History was made at Northern Tasmania's Symmons Plains racetrack yesterday.
The shiny red 1910 T-Model Ford Racer was a slightly more sedate version of the vehicles that usually roar around Symmons but that did not diminish the significance of the three laps by Allan Eastoe's pride and joy.
Mr Eastoe, better known as Bill, had dreamed of racing the rare 1910 Ford at Symmons since he bought it about seven years ago.
There were only ever five of the Racers imported into Australia at the turn of the last century.
They were manufactured in the US then put together by Australian companies.
Mr Eastoe's Racer, which he bought from an estate, is believed to have been put together by Paine's in Launceston.
Before Mr Eastoe died about 18 months ago, he asked cousin Bonnie Foster to take care of the Racer, his favourite from a collection of cars and motorbikes.
''Not having any children of his own, his wish was to leave it to a museum for all to enjoy, never to be sold and never to leave Tasmania,'' Ms Foster said. But he also wanted the ancient racing car to test its pistons at Symmons.
Yesterday, Launceston man Josh Beaumont, who has maintained and driven the vehicle since Mr Eastoe bought it, put the Racer through its paces before it was taken to its new home at Launceston's QVMAG at Inveresk.

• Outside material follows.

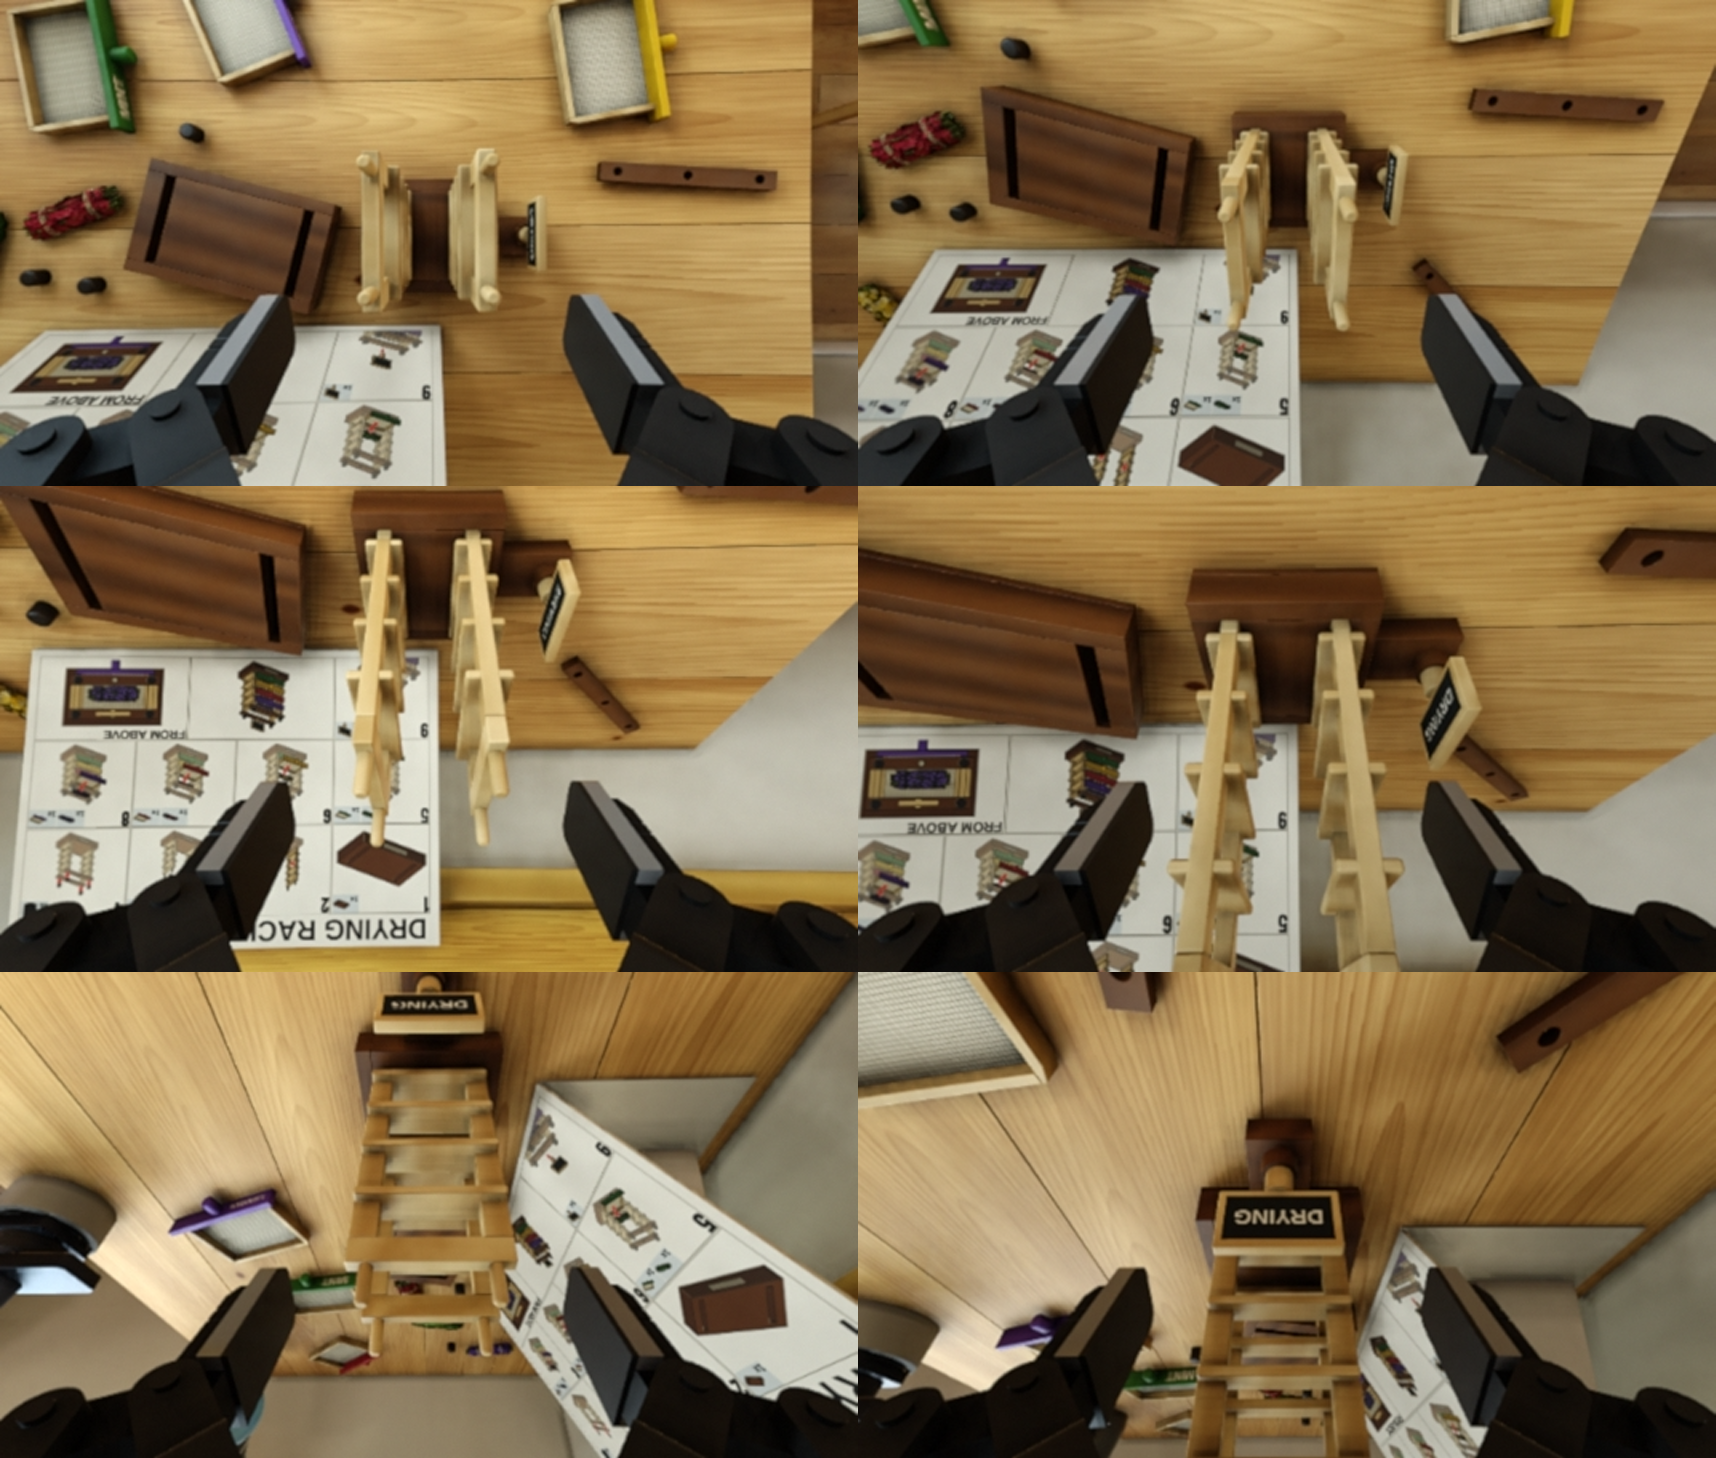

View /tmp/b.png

A song composed by Northern country music artist Debbie Parry about the Racer was played as the 102-year-old T-Model Ford circled the track.
Mr Eastoe owned another T-Model Ford and used to drive it and the Racer on to his front lawn each Longford Show day for the crowds to admire.
He had also owned motorbikes for more than 70 years and raced them at Bakers Beach on the sand.